How do you value collaboration and personal industry relationships?

Our core competencies as a company have always been innovation, execution, agility, and relationships. Relationships play an important role for us. You have to listen to your customers. You have to understand their needs and challenges. When I’m meeting a CIO, a lab director, or even a vendor CTO, I listen to understand their challenges. As a company, we take a customer-first approach and help solve their problems.

We like to keep our head down, ignore the noise around us, stay focused, and keep on doing the same things again and again, repeating the same formula. It’s a process. It’s a journey. Focusing on the things that we can do well has always paid off for us.

What are the most important factors for the company over the next few years?

We want to be a trusted enterprise data partner. We want to be the true partner who can help organizations with their problems, whether it’s a new EMR journey, challenges within their interop needs, or challenges within their lab network. We want to be that true partner, and I’m going to keep repeating this, true enterprise data management partner.

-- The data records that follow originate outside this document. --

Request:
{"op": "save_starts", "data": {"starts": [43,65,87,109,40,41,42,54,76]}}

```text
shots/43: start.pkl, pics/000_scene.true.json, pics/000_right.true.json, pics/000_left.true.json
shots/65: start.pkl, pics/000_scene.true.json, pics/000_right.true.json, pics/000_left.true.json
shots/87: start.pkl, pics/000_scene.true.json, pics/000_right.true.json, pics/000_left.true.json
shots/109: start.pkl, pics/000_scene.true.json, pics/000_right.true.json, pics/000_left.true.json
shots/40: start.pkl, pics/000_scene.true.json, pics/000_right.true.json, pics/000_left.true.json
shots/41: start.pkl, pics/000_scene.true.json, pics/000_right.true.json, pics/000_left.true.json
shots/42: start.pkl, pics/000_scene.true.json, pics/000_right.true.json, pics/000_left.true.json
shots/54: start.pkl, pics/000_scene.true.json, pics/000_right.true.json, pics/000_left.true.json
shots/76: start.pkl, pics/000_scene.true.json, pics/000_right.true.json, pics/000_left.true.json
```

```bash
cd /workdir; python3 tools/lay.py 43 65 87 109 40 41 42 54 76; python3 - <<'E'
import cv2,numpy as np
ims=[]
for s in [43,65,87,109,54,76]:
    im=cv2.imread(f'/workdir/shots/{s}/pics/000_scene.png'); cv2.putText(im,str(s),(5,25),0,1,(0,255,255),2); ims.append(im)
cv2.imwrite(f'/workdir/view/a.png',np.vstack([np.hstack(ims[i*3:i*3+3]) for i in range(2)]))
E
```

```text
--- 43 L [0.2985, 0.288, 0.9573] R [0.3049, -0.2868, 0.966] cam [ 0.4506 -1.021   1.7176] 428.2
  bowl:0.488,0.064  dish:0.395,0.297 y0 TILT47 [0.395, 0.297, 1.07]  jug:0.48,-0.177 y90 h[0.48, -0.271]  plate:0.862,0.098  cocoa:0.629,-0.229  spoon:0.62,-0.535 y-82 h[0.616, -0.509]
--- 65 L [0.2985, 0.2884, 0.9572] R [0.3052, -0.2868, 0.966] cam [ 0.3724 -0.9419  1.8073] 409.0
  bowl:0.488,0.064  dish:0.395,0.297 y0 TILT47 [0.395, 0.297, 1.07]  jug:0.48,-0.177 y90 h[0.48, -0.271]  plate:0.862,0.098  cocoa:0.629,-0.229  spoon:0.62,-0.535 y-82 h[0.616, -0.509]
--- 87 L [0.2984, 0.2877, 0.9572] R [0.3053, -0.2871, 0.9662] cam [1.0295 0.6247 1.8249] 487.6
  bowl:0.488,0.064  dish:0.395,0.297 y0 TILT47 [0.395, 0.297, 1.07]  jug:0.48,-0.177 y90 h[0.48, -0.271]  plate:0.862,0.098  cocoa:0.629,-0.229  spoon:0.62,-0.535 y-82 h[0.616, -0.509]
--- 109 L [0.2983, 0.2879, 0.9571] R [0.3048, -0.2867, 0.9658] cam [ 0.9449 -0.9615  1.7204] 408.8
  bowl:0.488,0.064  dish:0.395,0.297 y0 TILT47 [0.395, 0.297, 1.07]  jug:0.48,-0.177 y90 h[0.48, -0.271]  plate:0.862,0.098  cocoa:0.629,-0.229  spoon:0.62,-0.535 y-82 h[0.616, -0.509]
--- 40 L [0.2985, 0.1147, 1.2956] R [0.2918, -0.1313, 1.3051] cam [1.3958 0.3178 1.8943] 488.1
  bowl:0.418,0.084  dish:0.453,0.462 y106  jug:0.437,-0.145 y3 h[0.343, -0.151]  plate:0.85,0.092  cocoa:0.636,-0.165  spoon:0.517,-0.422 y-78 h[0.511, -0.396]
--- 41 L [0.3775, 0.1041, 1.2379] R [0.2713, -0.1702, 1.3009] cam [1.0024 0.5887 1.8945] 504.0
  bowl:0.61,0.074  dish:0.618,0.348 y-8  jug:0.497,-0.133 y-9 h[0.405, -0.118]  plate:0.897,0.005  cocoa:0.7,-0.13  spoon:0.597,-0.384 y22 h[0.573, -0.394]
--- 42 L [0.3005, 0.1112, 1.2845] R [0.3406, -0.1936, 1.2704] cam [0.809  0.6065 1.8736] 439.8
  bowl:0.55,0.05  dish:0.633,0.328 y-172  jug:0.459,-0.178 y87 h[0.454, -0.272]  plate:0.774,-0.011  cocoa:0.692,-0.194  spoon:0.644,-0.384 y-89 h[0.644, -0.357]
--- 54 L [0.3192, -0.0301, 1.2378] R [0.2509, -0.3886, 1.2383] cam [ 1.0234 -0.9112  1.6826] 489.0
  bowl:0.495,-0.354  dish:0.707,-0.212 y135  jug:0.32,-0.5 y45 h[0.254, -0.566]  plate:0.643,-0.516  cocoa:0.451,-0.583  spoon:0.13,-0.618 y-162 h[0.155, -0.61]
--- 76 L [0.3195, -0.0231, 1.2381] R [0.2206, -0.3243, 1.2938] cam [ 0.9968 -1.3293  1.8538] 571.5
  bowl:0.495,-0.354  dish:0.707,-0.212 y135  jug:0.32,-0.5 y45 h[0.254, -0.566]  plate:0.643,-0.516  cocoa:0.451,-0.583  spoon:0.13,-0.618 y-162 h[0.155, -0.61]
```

Our future has always been meeting our clients where they are, but also going where they want us to go with them. We will continue to support our client partners by helping them manage their data needs and interop needs, but also by being a thought leader and consultative partner.

A lot of health systems want to do a rationalization exercise around applications that are sitting out there on vulnerable servers. We can do the entire process: true archiving data integrity and analytics based on the type of data and what operational, financial, or clinical needs make sense. Healthcare data is powerful and we should be doing more with it as an industry.

We have some good partners helping us. We are also working towards different growth. We’re looking at international growth. We are looking at what we can do on the data and life sciences side. It’s an exciting time to be at Ellkay.